Pour éviter de devoir quitter l'espace Schengen, la Grèce construit à la hâte des centres fermés, en contradiction avec des décisions de justice rendues dans d'autres pays, selon lesquelles les demandeurs d'asile ne devraient pas être traités comme des prisonniers. Les autorités grecques défendent leurs initiatives, citant l'existence de structures similaires en France et en Espagne.

EurActiv.com - traduit de l'anglais par Amandine Gillet
Contexte : 

De tous les obstacles en travers de la route de la Macédoine vers l'adhésion à l'UE, le conflit toponymique avec la Grèce semble le plus important (voir le LinksDossier d'EurActiv sur les relations UE-Macédoine)

Du point de vue d'Athènes, le nom officiel utilisé par Skopje (République de Macédoine), constitue un affront pour la région grecque qui porte le nom de Macédoine. En représailles, la Grèce a promis d'opposer son veto à l'adhésion de la Macédoine aux institutions internationales, y compris l'UE, jusqu'à ce que cette question soit réglée.

Lors du sommet de Bucarest le 4 avril 2008, la Croatie et l'Albanie ont été invitées à rejoindre l'OTAN mais la candidature de la Macédoine a été laissée en suspens.
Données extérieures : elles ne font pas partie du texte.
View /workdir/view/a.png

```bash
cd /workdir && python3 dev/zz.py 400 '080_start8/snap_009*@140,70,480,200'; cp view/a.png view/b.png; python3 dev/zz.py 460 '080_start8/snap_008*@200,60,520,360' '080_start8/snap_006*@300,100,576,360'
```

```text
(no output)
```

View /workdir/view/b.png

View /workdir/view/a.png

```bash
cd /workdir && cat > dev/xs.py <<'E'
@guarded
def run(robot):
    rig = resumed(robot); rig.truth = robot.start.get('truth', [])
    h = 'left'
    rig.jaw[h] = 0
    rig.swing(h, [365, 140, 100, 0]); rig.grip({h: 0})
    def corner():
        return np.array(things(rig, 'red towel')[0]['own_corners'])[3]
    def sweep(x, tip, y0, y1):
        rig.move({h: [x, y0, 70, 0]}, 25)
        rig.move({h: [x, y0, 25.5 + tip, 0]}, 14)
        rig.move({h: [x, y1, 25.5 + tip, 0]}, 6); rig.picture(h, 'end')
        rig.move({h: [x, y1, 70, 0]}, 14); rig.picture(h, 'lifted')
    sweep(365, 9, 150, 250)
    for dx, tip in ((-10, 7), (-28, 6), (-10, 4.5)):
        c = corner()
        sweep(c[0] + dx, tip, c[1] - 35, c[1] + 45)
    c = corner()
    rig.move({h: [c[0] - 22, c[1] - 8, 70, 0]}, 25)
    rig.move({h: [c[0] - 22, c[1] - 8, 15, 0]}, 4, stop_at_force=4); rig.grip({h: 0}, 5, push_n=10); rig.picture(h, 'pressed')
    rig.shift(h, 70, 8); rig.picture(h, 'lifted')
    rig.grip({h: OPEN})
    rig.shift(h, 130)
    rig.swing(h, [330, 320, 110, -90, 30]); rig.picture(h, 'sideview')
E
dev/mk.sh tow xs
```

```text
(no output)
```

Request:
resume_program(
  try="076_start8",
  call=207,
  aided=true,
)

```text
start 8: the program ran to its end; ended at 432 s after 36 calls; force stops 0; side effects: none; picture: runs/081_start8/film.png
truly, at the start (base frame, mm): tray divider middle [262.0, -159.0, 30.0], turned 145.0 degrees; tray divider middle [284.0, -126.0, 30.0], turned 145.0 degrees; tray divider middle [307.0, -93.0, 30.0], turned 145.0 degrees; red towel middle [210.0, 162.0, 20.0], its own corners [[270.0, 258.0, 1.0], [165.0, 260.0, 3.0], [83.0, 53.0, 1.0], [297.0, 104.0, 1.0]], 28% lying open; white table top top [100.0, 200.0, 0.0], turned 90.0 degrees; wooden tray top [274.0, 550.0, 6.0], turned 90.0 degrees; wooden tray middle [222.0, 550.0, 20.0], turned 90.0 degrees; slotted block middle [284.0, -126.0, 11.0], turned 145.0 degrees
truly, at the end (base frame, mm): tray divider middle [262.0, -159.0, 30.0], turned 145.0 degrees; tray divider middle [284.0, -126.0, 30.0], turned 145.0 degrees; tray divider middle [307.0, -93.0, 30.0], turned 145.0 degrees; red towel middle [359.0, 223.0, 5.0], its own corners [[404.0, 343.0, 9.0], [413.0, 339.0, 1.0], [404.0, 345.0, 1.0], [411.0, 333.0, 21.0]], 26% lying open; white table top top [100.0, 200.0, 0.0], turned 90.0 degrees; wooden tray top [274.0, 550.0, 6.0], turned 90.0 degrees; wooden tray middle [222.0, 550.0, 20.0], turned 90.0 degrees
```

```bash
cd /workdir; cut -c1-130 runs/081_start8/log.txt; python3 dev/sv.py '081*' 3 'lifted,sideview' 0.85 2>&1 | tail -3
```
Cette décision a été un coup dur pour Skopje. Ce sommet a également suscité de vives critiques quant à la position de la Grèce, dans la mesure où elle est considérée comme une violation de l'accord intérimaire de l'ONU signé en 1995.

Dans le cadre de cet accord, la Grèce a abandonné ses sanctions économiques contre la Macédoine en échange de l'abandon de l'utilisation d'un ancien drapeau macédonien et de la modification des articles de la constitution macédonienne perçus comme des revendications potentielles du territoire grec.